We achieved net sales increases of
18.5% in our domestic wholesale business,
60.6% in our international wholesale business,
and 25.0% in our company-owned global retail business,
which included an
11.0% increase in comparable net sales for the quarter,
on top of a double-digit increase last year.
Net earnings for the third quarter were $51.1 million up from $26.8 million.
Diluted EPS were $1.00 on 51.0 million shares, up from 53 cents on 50.6 million shares. (Our EPS was negatively impacted by foreign currency exchange losses of 5 cents per share, as well as 8 cents per share attributable to warehousing costs related to completing the first phase of the automation upgrade of the our European Distribution Facility and transitioning from a third-party warehouse to a Company-owned facility in Chile. In total, these expenses reduced EPS by 13 cents during the quarter.)
I added the 13 cents back to get $1.13. I usually take out foreign exchange gains or losses as they don’t reflect how the actual business is going.
As for the one-time warehouse costs, in the conference call they were asked extensively about it. While changing the warehouse in Chile to in-house, they had to keep both of the warehouses open for most of the quarter while changing over, and pay salaries in both. That was all finished just before the end of the quarter.
As for the automation of the plant in Belgium, they had to close part of the plant while they were doing it, and then run three shifts, in the other part, with lots of overtime, to keep up with demand and they had to outsource part of the shipping as I remember.
I think that all of these are clearly costs that don’t reflect the ongoing business and I feel comfortable in eliminating all of them and in accepting the companies 13 cent estimate for the whole thing, (which doesn’t seem excessive.)
As of September 30, 2014, our backlog increased more than 50% from its backlog a year ago.
We are extremely proud of our three consecutive quarters of record revenues and increasing sales around the world. Our product focus is on target and we are providing consumers of all ages what they want—from both a fashion and comfort standpoint. To broaden our reach with men around the globe, we recently announced the signing of the world’s most famous drummer, Ringo Starr, who we believe will have a positive impact on our men’s business in 2015.

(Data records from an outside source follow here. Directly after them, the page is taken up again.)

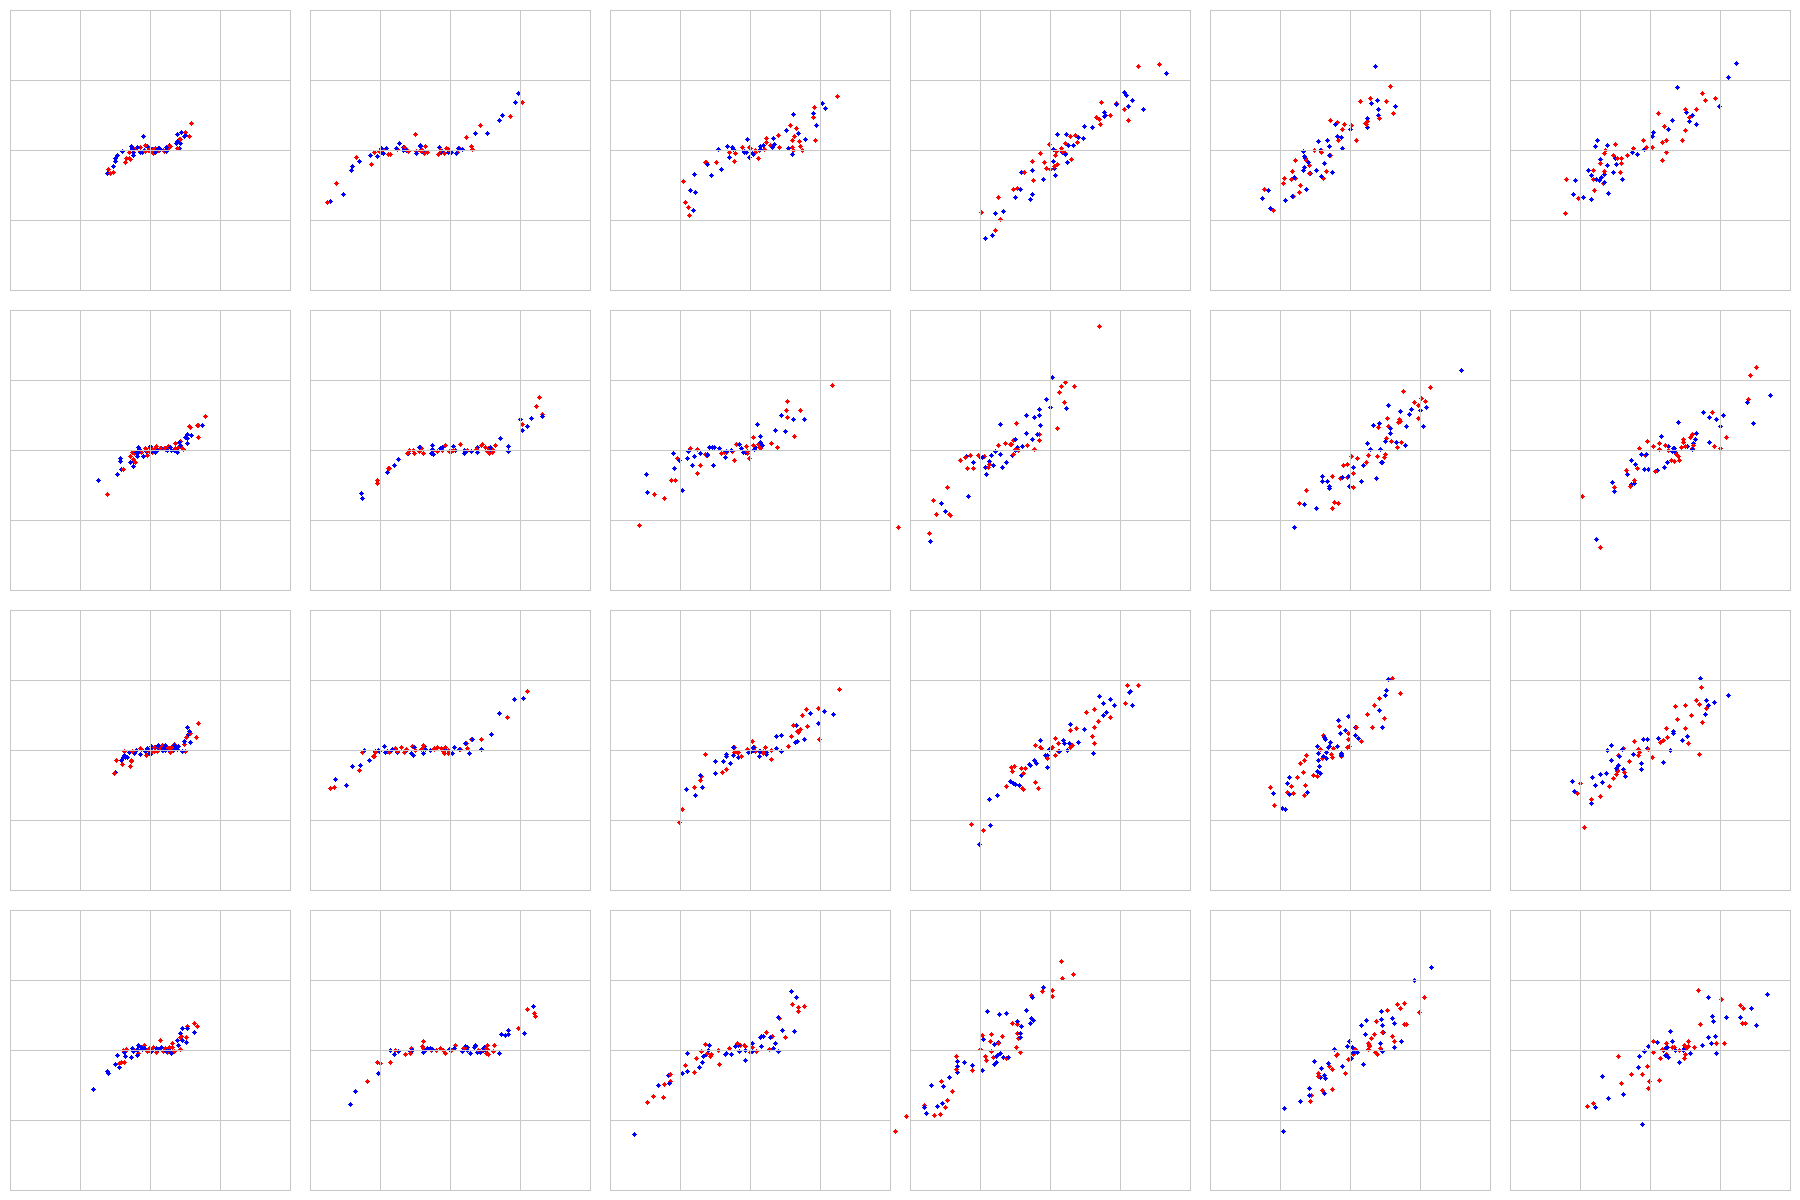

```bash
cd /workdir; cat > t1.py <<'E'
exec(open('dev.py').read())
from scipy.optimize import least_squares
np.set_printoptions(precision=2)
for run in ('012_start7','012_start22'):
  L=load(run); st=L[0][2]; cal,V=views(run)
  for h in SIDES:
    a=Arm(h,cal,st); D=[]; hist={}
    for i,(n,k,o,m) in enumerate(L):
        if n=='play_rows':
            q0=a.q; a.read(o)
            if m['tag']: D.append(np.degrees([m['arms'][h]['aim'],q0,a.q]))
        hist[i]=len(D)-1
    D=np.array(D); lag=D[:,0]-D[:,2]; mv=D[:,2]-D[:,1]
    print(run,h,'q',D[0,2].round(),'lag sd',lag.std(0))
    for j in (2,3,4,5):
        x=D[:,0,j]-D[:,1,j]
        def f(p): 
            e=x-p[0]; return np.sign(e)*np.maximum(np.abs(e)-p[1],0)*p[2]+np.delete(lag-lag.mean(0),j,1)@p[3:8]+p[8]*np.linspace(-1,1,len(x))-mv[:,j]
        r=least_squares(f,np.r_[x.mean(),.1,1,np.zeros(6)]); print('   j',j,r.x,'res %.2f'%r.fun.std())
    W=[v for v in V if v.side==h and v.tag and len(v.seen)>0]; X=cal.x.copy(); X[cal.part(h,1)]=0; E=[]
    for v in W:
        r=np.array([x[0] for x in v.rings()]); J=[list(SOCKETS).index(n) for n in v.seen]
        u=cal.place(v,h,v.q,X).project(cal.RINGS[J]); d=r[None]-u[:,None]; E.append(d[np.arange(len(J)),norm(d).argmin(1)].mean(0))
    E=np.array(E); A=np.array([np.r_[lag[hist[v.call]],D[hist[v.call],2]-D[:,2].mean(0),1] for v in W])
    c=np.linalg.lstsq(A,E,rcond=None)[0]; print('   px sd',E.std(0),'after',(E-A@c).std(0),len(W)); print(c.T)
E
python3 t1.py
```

Outlook - The more than 50% increase in our backlog and the strong sales during the first few weeks of October give us confidence that our momentum will continue for the remainder of the year and into 2015.
We are continuing our retail expansion and plan to open an additional 10 to 15 owned Skechers stores before the end of the year, in addition to the 22 that opened in the third quarter and the five that have already opened this month. We also plan to open another 35 to 45 Skechers stores through our international distributor and franchise partners before the end of the year—which will bring us to the 1,000 store milestone.
We are also improving our international efficiencies with the opening of a new distribution facility in Chile in the third quarter and the completion of phase one of the automation of our European Distribution Center in the fourth quarter. With our solid financial position, including, $440.8 million in cash, we are well positioned for continued growth. Though the Dec quarter is historically our smallest sales quarter for our international division, we remain comfortable with the analysts’ current consensus for revenue and earnings. Given the strength of our backlogs for the Mar quarter, we anticipate top-line growth to be 15 to 20%.
This all looks great to me and I have no plans to sell out of this position, but I will certainly keep my eye on it. I don’t think I could put it away for 10 years and forget about it.